Housing Remains Unaffordable in 18% of Markets: RealtyTrac

Housing markets were less affordable than their historic norms in 18% of counties across the country, according to the Home Affordability Index for the second quarter from RealtyTrac.

That figure is worse than in the first quarter, when only 5% of counties were less affordable than their historically normal levels, but better than a year ago when the figure stood at 20%.

To assess affordability, RealtyTrac analyzed median home prices and average wage data for 417 counties with a combined population of 210 million.

"Although nearly one in five U.S. housing markets was not affordable by historic standards in the second quarter, the good news is that affordability is improving compared to a year ago in the majority of markets thanks to a combination of slowing home price appreciation and accelerating wage growth, along with falling interest rates," said Daren Blomquist, senior vice president at RealtyTrac, in a news release Thursday.

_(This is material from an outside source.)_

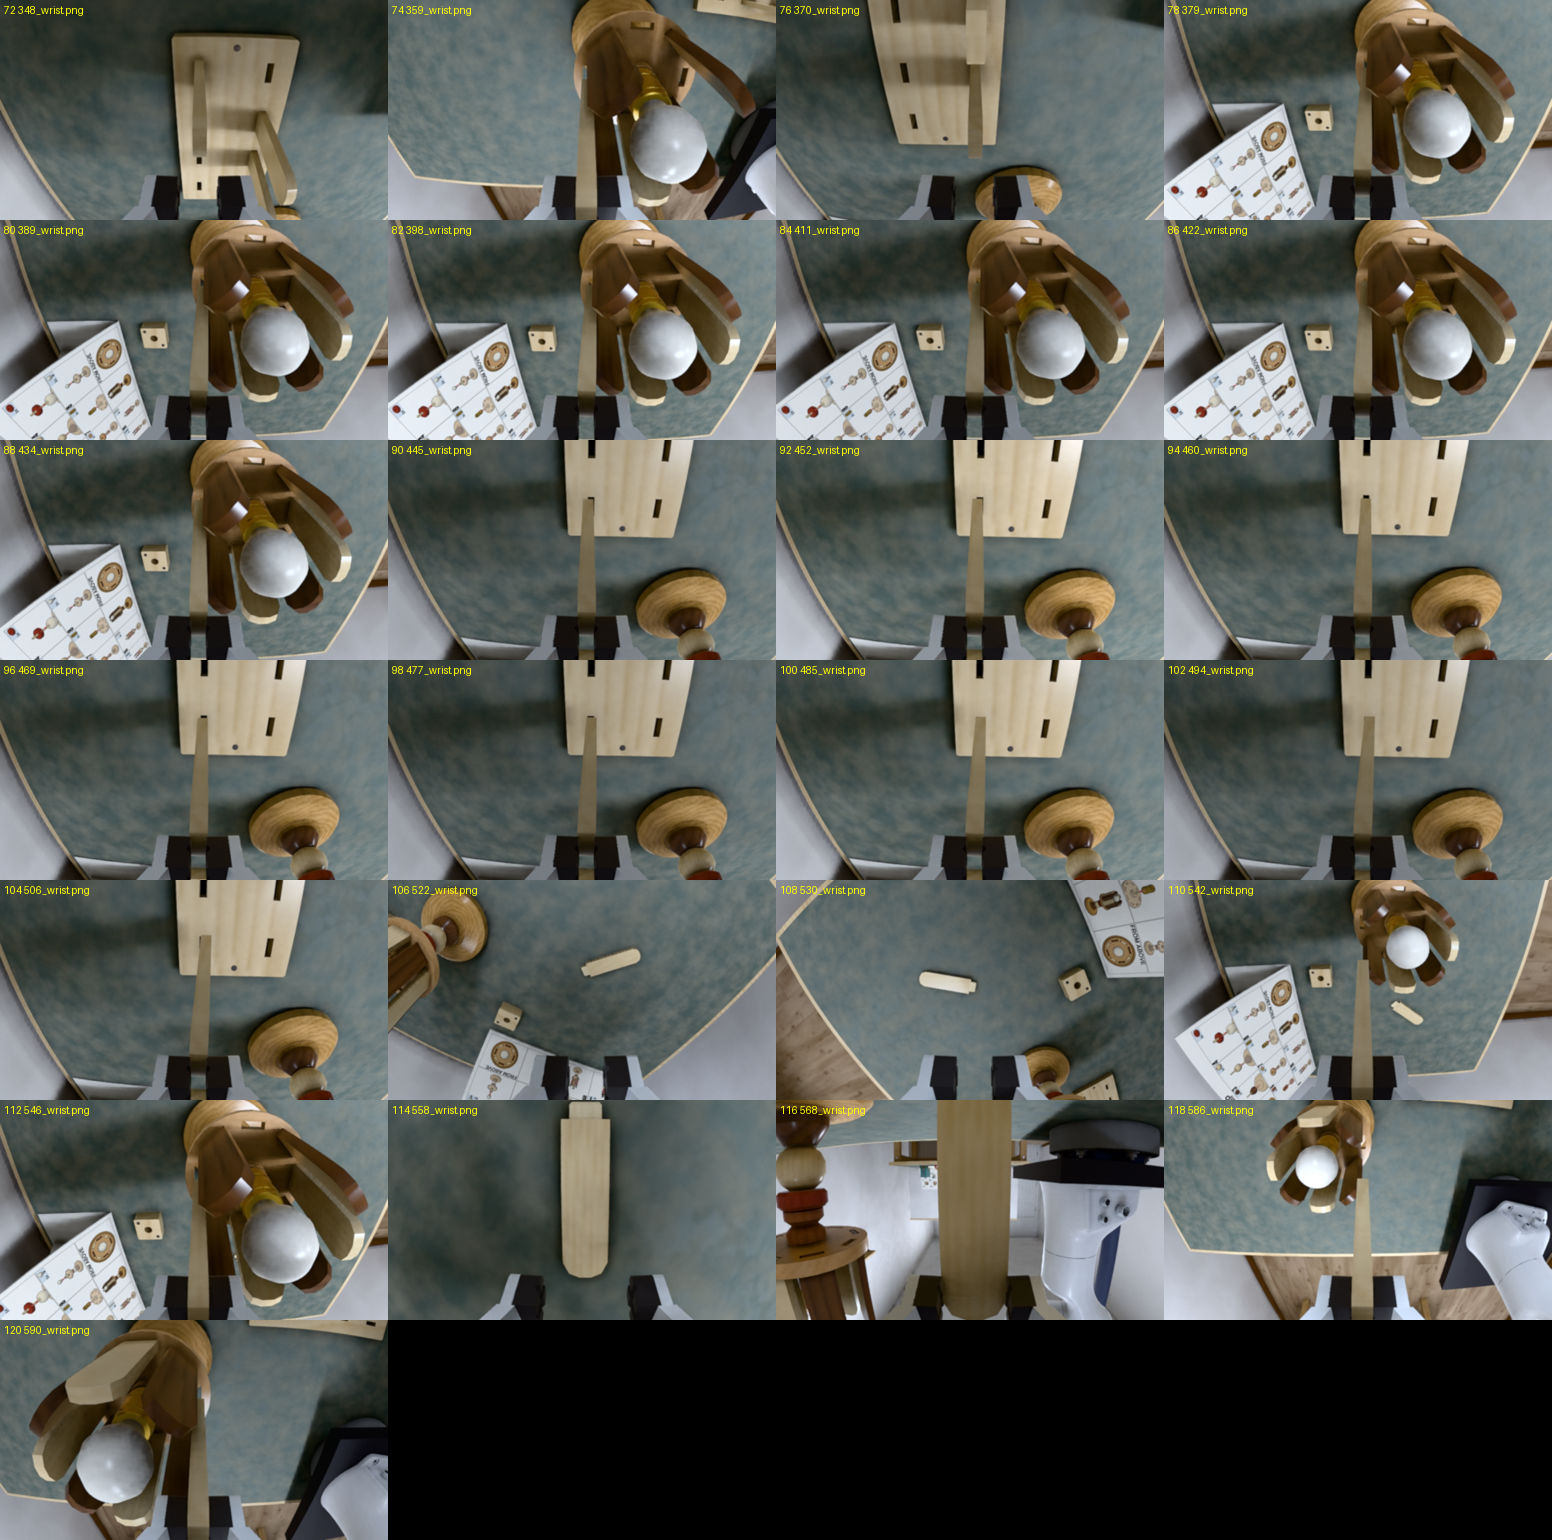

Wage growth outpaced home price growth in 55% of the counties studied, including Miami-Dade County, Fla., and Kings County, N.Y., which comprises Brooklyn. Counties where home prices rose faster than wages include Los Angeles County, Cook County, Ill., in the Chicago metro area, Harris County, Texas, in the Houston metro area and Maricopa County, Ariz., in the Phoenix metro area.

Before the second quarter, home prices had grown faster than wages in more than half of the counties studied for 16 consecutive quarters.